Elle n'a pas voulu se soigner. Elle est entourée de ses deux soeurs et son père.

Avis Emily Brontë Une vie de Denise le Dantec
Dans la famille Brontë, on demande l'auteur d'un seul roman qui aura du succès après sa mort, Les Hauts de Hurlevent. Cet auteur est Emily Brontë, morte à 30 ans des suites de maladie. Elle est la soeur d'Anne, Charlotte et Branwell Brontë. Ses frères et soeurs sont également morts très jeunes. Seules Anne et Charlotte ont connu du succès du temps de leur vivant. Deux siècles plus tard, les livres de ces femmes s'achètent toujours autant, se lisent toujours autant et sont toujours étudiés.


Emily Brontë ne laisse que ses écrits pour parler d'elle, et encore ils n'ont pas tous été retrouvés. le reste n'est qu'interprétations, études de la vie de la famille, témoignages de ceux qui lui ont survécu ou encore la passion d'un auteur qui, adolescente, découvre les Hauts de Hurlevent. Il a fallu des années pour tenter d'écrire sur un tel personnage, amasser quantité d'informations pour écrire cette biographie qui comporte de nombreux vers de l'auteur pour coller à l'époque de la vie d'Emily Brontë.

Le père d'Emily Brontë a pris en charge l'éducation de son unique fils. Ce dernier présente, déjà, des soucis psychologiques. Il doit donc être protégé. le manque d'argent est présent. Les filles, après la mort de leur mère, prendront en charge l'entretien de la maison avec leur tante qui les éduquera.

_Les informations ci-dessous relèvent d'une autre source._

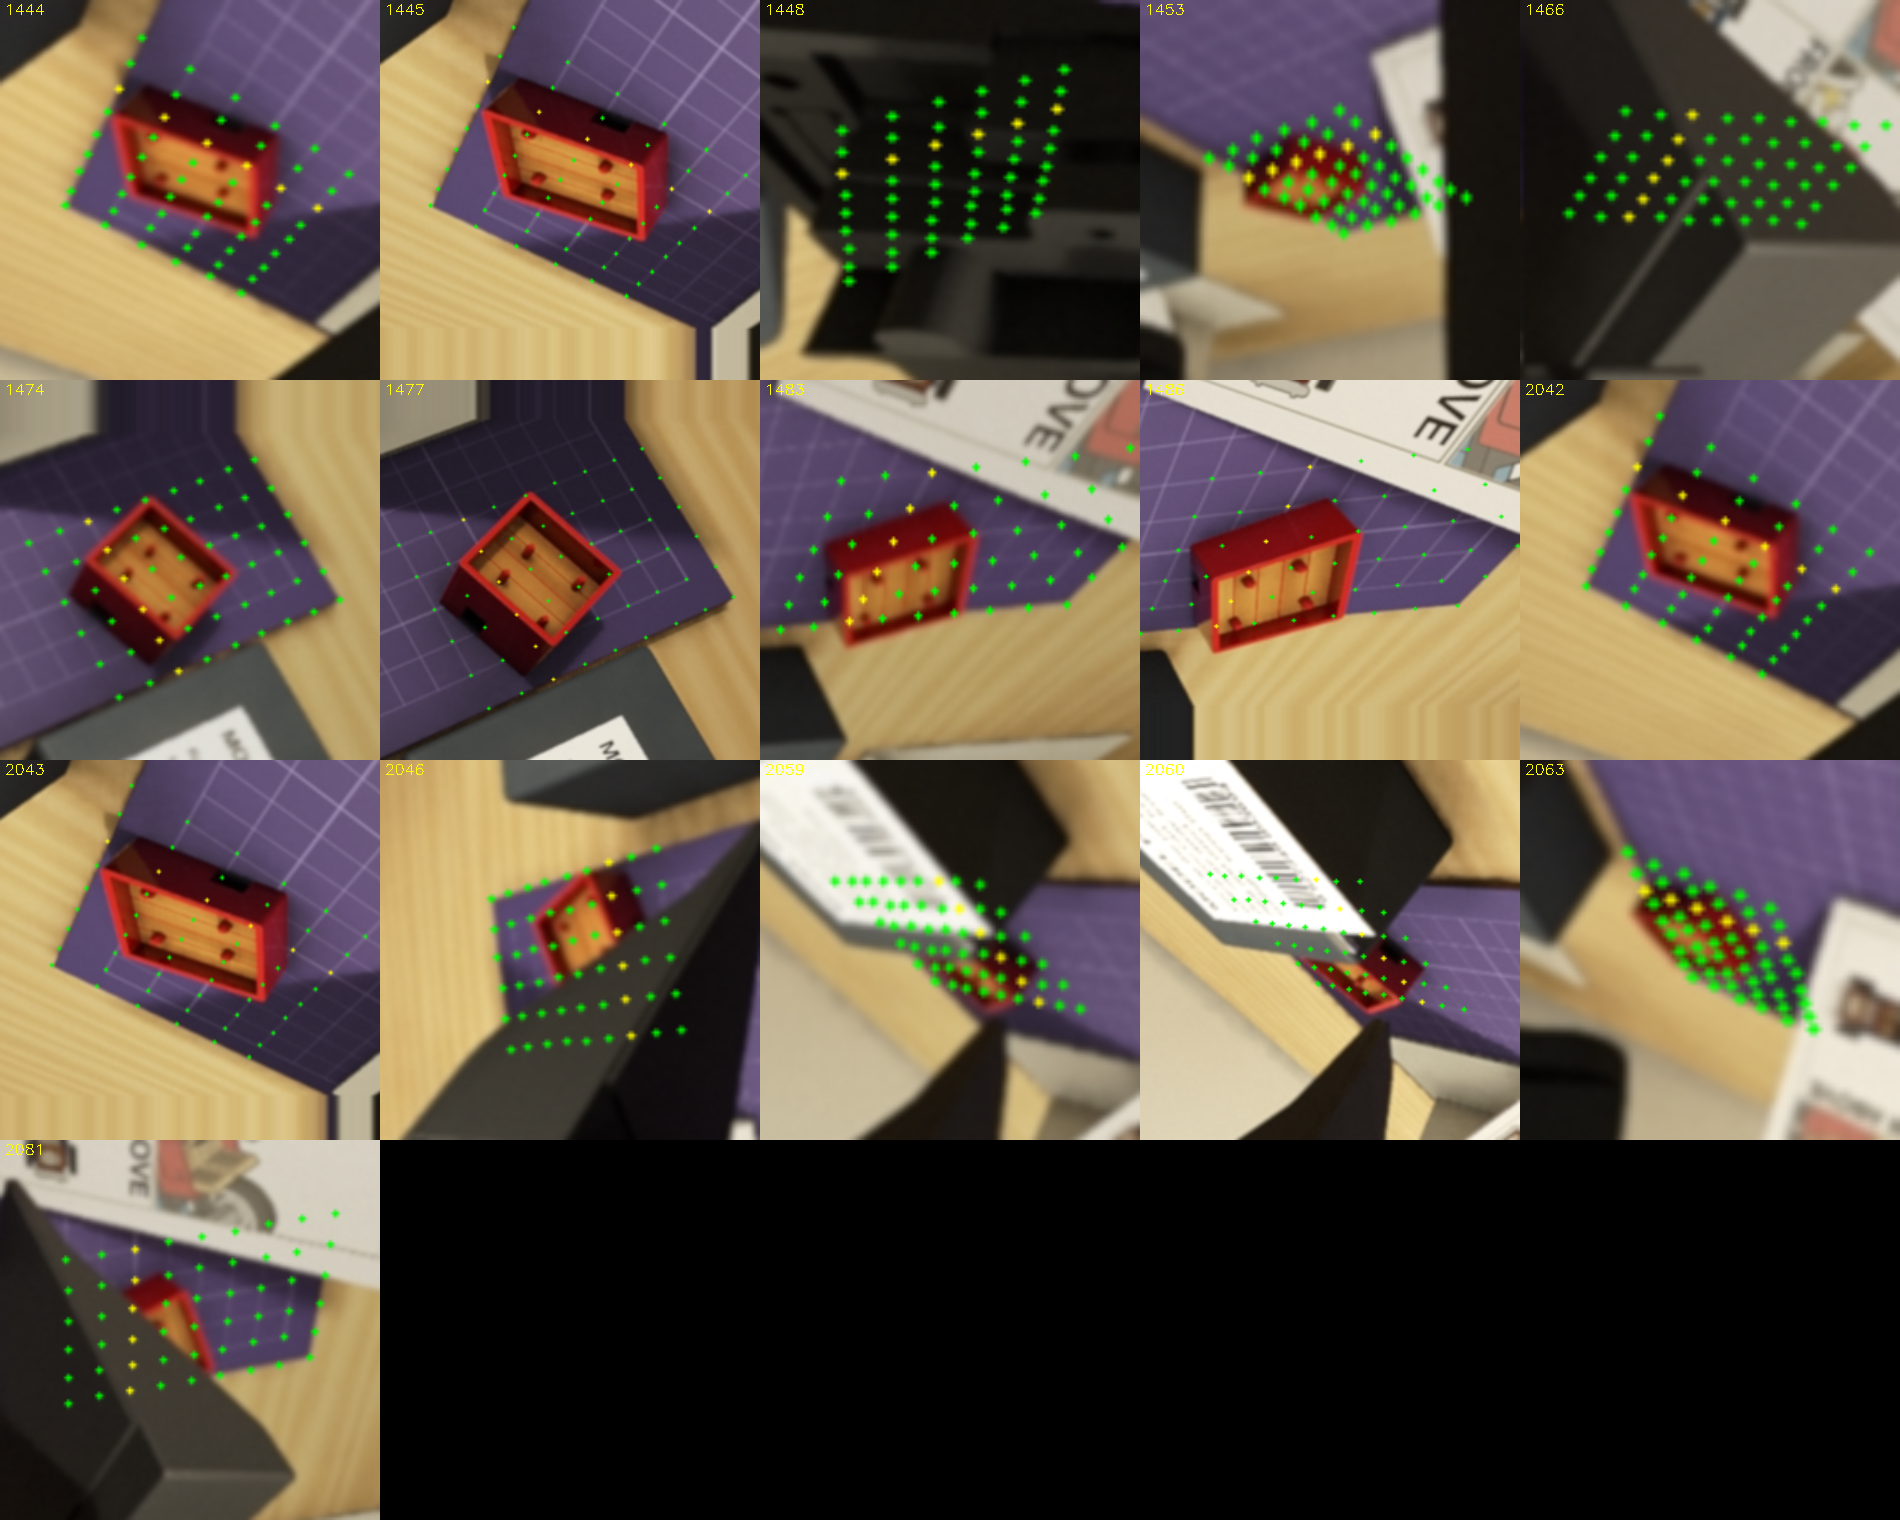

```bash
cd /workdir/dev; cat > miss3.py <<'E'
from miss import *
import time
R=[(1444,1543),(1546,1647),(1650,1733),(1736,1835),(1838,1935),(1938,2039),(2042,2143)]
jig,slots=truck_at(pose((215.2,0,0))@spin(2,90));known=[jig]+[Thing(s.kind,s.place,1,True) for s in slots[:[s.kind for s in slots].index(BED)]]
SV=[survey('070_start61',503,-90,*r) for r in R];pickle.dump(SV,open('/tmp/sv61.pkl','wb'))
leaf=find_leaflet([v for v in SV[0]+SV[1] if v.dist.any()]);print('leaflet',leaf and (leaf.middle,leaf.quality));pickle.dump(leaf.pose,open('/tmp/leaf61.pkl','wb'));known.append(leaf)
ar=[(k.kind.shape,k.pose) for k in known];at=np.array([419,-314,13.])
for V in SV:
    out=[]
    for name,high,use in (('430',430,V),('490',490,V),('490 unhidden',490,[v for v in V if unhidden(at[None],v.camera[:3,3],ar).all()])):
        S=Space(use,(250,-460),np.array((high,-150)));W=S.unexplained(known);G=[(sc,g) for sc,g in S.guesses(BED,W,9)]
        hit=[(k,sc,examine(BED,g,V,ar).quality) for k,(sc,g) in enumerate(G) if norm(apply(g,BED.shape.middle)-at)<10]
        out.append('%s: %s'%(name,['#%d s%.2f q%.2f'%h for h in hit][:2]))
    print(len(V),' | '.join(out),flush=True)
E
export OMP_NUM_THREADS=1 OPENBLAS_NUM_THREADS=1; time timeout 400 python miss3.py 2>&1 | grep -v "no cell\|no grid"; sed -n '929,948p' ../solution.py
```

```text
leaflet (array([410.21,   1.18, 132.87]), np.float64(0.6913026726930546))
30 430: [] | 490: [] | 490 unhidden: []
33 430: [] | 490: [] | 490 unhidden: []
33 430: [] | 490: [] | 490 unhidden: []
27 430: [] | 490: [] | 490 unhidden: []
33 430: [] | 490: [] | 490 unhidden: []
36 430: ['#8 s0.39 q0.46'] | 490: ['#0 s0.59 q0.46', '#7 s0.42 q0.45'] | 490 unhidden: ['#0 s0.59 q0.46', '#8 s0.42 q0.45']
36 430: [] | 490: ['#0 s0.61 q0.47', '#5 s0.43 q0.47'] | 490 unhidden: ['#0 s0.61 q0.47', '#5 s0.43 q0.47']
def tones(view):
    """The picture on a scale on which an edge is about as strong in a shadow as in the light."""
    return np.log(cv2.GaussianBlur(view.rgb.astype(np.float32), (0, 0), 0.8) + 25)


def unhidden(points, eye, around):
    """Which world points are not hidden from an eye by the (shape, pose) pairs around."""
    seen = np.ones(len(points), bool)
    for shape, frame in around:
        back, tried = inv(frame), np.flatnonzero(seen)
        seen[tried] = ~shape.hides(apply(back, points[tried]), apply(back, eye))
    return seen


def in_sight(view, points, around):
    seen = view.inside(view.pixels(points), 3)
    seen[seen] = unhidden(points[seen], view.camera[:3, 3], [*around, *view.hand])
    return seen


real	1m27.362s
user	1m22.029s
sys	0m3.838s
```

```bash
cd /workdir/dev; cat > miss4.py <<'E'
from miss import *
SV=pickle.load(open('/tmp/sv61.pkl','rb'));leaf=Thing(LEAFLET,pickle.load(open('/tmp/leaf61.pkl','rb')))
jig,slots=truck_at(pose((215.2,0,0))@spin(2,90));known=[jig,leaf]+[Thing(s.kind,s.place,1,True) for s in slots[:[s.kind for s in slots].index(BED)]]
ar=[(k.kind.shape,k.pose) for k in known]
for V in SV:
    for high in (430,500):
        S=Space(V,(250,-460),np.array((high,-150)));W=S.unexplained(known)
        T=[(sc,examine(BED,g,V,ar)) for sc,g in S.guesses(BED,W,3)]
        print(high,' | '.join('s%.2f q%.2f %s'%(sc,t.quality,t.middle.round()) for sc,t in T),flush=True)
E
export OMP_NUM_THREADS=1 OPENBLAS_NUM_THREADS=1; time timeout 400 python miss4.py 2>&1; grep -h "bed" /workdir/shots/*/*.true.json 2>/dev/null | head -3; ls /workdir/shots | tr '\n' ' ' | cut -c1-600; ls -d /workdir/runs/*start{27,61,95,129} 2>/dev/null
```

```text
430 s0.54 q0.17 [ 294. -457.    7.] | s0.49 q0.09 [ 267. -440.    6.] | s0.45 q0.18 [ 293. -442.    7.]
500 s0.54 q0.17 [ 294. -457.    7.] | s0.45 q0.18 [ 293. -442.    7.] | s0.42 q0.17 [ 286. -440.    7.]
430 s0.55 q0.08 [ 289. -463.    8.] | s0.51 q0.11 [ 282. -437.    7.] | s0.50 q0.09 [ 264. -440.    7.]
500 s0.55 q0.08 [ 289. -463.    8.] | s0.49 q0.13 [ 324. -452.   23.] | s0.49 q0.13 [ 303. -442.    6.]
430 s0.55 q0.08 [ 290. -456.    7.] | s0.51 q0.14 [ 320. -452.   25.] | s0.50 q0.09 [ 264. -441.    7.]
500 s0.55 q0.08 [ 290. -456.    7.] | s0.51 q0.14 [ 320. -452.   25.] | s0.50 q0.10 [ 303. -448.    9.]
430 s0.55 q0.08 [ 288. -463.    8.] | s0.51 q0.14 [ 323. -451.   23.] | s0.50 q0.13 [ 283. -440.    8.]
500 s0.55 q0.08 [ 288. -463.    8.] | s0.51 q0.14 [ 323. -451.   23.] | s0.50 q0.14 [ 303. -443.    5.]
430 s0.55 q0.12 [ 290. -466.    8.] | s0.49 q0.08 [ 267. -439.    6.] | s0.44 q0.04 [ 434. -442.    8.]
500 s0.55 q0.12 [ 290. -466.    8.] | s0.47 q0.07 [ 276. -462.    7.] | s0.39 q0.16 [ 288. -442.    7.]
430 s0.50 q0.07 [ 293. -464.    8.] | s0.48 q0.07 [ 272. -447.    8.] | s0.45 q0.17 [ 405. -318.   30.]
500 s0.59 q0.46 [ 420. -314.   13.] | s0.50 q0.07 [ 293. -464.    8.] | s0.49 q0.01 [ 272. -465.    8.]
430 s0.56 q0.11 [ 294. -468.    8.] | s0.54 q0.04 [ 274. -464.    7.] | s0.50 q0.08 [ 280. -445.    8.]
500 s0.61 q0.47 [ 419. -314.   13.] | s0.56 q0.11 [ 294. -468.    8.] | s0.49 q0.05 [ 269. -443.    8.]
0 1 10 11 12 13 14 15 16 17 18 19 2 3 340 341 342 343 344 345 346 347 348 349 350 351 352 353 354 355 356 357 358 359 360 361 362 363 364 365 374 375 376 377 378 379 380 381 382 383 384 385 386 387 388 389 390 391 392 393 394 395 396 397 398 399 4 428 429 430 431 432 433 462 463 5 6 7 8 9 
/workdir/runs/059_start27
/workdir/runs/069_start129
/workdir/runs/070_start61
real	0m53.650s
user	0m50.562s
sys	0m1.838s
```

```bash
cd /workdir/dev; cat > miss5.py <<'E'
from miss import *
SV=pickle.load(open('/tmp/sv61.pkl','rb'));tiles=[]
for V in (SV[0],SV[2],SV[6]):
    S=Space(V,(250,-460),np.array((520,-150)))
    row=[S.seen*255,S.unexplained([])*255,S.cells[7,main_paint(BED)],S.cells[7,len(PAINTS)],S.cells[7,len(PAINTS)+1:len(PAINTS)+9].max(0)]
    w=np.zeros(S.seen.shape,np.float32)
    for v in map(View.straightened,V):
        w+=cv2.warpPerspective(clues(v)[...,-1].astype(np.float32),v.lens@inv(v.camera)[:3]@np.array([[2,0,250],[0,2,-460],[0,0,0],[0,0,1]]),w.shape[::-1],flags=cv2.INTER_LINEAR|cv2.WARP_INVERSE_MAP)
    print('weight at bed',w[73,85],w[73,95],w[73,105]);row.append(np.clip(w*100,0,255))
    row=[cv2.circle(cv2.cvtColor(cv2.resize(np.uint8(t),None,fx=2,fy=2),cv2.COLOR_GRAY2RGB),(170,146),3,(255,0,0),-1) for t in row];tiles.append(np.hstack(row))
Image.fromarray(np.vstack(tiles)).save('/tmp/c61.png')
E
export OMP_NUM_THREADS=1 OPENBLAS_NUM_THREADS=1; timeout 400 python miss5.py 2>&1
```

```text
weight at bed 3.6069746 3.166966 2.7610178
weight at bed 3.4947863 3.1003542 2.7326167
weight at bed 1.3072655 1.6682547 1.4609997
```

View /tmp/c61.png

Mais tous ont du temps libre pour parcourir les landes, lire encore et toujours, que ce soit des journaux, des livres, et surtout écrire à plusieurs mains. Raconter des histoires issues de leur imagination mais aussi de tout ce qu'ils peuvent lire. En ce temps-là, le père va tenter de faire instruire leurs filles. Mais cela se passe mal. Deux tombent malades et meurent. Les suivantes, Charlotte et surtout Emily, n'auront de cesse que de revenir chez elles. Charlotte, qui devient l'aînée de la famille, a toujours eu à coeur de parcourir l'Europe. Elle y parviendra en travaillant et en s'instruisant. Emily s'est rapprochée de sa jeune soeur, Anne. Une relation qui unira pendant de nombreuses années les petites filles, devenues grandes. Emily, avec son caractère entier, prompt à la colère, aide les plus faibles. Elle sera la seule à tenter d'adoucir les derniers mois de vie de son frère.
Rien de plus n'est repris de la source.